SELONG – Rumah Sakit Umum Daerah (RSUD) dr. Raden Soedjono Selong akan tetap memberdayakan semua tenaga kesehatan yang ada. Pihak rumah sakit tidak akan memangkas jumlah tenaga pegawa terutama yang berstatus honorer.

Diketahui, jumlah karyawan RSUD dr. Raden Soedjono Selong saat ini mencapai 1.300 orang. Dengan rincian yang berstatus PNS sebanyak 417 orang, sementara yang berstatus non PNS sebanyak 874 orang. “Semuanya tetap akan kami berdayakan. Jadi tidak ada pengurangan jumlah tenaga di RSUD dr. Raden Soedjono tahun ini, karena kami masih membutuhkan mereka,” kata
Kabag Umum RSUD dr. Raden Soedjono Selong, Lalu Bagus Wikrama, kemarin.

BACA JUGA :  Kunjungan Wisatawan ke Lotim Saat MotoGP Tidak Sesuai Ekspektasi

Tahun ini pihak RSUD  juga akan mengoperasikan Gedung Ibu dan Anak sehingga tenaga-tenaga yang sudah direkrut saat pandemi akan kembali dimanfaatkan terlebih tenaga bidan. Tenaga yang direkrut akan dialihkan ke Gedung Ibu dan Anak.”Nanti kita akan sambil melihat perkembangannya. Jika nanti kita masih kekurangan tenaga karena bertambahnya kamar kita akan lakukan rekrutmen kembali,” ungkapnya.

Jika nantinya RSUD Soedjono membutuhkan tenaga lagi, pihaknya akan berkoordinasi bersama Dinas Kesehatan (Dikes) Lotim, untuk menarik tenaga kesehatan yang akan dikurangi Dikes untuk dialihkan ke RSUD dengan melihat kebutuhan tenaga apa yang ada di RSUD.

BACA JUGA :  Tiga Desa Jadi Percontohan Desa Anti Korupsi

Termasuk juga sisi anggaran, pihaknya masih sanggup untuk menggaji semua karyawan.
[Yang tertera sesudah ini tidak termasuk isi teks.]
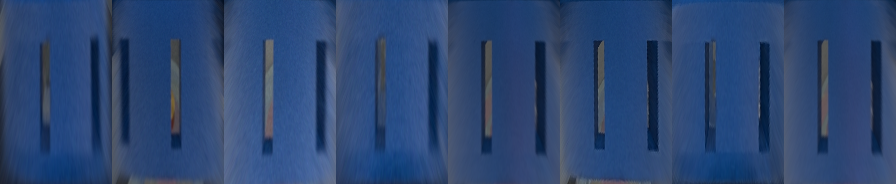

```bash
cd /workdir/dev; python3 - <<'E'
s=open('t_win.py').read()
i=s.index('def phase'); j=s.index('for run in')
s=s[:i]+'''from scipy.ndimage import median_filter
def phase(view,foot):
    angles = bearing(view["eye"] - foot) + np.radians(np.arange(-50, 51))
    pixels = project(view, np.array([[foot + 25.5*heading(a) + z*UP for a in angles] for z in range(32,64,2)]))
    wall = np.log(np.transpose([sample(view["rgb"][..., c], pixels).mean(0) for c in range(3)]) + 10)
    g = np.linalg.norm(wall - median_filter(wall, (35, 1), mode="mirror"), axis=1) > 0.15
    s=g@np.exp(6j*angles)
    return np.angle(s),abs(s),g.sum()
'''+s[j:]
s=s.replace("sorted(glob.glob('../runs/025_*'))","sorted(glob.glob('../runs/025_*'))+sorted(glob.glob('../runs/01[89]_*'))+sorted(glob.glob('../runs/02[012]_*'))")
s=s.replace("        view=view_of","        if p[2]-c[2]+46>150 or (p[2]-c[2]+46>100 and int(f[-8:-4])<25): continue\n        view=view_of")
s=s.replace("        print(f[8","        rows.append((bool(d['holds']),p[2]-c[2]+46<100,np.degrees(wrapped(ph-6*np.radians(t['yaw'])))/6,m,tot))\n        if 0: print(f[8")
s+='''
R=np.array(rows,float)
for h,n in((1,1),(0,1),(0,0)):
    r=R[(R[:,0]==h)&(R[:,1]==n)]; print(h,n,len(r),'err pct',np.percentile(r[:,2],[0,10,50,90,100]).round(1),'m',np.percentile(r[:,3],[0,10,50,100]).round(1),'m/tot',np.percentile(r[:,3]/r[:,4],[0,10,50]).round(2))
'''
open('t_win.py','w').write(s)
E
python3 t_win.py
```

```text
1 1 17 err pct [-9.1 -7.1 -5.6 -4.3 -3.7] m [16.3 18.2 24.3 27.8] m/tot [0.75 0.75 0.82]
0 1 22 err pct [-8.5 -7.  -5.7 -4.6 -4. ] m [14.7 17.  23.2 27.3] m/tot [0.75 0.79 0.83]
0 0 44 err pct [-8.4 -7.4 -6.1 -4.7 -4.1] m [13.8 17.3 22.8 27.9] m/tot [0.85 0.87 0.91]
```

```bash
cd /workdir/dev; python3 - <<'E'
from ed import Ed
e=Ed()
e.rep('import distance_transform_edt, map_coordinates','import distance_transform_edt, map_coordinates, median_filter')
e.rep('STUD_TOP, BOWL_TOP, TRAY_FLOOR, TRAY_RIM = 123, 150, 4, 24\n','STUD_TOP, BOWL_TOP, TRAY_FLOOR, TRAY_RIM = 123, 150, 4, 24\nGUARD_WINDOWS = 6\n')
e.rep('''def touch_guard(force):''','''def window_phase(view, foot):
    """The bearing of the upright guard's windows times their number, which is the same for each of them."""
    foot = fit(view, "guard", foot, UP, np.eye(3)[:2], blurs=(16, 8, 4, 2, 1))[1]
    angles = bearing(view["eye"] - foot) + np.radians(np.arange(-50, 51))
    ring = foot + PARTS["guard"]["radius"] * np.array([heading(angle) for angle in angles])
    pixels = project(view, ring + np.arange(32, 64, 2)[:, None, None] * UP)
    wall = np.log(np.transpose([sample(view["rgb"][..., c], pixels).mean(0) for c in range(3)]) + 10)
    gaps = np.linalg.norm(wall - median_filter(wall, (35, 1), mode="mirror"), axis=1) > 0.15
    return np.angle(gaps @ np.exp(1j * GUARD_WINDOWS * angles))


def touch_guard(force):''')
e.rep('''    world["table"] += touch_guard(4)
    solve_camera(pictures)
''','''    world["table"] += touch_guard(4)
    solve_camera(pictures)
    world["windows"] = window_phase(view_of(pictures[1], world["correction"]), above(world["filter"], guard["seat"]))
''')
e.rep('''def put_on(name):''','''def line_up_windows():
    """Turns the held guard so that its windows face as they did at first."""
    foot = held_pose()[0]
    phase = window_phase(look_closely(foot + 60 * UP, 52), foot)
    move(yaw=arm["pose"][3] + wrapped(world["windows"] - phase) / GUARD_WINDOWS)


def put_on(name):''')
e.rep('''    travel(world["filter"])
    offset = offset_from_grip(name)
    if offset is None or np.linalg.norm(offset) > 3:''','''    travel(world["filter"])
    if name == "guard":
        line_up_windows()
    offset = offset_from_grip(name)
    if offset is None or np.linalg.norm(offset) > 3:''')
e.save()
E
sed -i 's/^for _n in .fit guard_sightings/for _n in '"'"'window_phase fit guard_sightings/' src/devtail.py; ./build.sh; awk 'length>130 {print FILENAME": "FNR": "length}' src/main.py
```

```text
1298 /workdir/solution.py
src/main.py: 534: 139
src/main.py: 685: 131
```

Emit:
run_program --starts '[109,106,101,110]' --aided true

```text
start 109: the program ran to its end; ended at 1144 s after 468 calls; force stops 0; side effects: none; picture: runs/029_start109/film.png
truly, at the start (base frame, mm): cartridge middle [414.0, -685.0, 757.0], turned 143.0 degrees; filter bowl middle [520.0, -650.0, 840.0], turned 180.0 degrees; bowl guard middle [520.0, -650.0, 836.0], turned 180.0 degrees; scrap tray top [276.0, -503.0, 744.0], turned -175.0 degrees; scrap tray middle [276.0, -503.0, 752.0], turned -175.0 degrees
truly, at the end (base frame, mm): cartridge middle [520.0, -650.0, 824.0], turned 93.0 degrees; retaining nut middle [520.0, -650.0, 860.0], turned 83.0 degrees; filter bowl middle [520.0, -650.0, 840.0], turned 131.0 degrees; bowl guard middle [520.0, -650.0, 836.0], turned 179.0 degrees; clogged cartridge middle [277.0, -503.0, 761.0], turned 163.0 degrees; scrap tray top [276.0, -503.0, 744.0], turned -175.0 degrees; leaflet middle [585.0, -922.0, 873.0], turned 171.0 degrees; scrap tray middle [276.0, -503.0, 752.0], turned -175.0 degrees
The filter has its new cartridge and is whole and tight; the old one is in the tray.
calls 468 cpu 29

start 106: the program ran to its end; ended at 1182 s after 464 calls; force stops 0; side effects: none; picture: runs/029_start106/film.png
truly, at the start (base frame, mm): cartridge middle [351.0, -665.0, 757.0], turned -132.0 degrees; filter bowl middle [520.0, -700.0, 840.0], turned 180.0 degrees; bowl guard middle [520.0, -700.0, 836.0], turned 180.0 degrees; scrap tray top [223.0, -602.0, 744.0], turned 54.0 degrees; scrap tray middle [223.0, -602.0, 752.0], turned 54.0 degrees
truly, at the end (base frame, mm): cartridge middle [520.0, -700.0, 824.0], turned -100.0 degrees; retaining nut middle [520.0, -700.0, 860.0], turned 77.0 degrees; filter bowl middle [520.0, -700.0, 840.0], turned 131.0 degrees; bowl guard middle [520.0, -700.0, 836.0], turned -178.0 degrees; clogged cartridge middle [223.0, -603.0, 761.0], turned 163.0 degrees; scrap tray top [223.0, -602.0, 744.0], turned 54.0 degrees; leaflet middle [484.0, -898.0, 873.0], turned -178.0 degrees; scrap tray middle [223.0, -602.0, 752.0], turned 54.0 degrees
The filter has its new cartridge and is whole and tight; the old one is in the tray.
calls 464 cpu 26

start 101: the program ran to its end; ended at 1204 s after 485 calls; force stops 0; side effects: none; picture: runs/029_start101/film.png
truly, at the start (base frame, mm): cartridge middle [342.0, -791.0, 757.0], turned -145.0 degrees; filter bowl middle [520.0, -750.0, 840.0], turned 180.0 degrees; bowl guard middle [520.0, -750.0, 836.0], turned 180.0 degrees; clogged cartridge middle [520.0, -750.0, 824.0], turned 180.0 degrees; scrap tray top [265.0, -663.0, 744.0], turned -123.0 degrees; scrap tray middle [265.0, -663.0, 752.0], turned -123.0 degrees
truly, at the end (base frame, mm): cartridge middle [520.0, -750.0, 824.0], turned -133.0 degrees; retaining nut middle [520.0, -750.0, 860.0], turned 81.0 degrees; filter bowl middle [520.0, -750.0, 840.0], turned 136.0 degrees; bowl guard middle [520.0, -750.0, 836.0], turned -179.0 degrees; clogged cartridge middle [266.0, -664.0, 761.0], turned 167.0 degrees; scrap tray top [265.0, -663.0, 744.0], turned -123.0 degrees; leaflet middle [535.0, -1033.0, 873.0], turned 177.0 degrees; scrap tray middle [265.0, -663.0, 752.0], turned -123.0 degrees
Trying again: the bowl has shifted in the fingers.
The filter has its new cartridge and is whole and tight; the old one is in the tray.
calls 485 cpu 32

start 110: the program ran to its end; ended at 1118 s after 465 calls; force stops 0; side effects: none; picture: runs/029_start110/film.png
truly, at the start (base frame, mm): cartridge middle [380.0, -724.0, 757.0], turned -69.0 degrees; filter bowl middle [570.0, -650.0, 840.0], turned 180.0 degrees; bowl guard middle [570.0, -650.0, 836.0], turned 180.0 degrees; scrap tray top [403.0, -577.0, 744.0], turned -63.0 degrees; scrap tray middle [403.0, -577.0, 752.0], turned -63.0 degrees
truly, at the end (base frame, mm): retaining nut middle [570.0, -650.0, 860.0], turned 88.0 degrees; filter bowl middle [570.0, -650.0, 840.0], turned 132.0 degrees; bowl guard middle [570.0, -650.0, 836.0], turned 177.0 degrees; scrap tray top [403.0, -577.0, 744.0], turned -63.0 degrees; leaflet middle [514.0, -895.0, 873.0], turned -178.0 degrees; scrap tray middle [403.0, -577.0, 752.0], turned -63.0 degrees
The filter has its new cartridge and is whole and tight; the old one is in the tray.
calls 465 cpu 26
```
Sementara pada tahun 2022 ini, pihaknya sudah menganggarkan sebesar Rp 7 hingga Rp 8 miliar untuk insentif karyawan.“Nanti kita lihat apakah melakukan rekrut atau berkoordinasi dengan Dikes. Apakah tenaga yang akan dikurangi itu akan kita tarik ke RSUD, dengan melihat tenaga apa yang masih kurang, kita lihat saja perkembangannya seperti apa,” tutupnya.(lie)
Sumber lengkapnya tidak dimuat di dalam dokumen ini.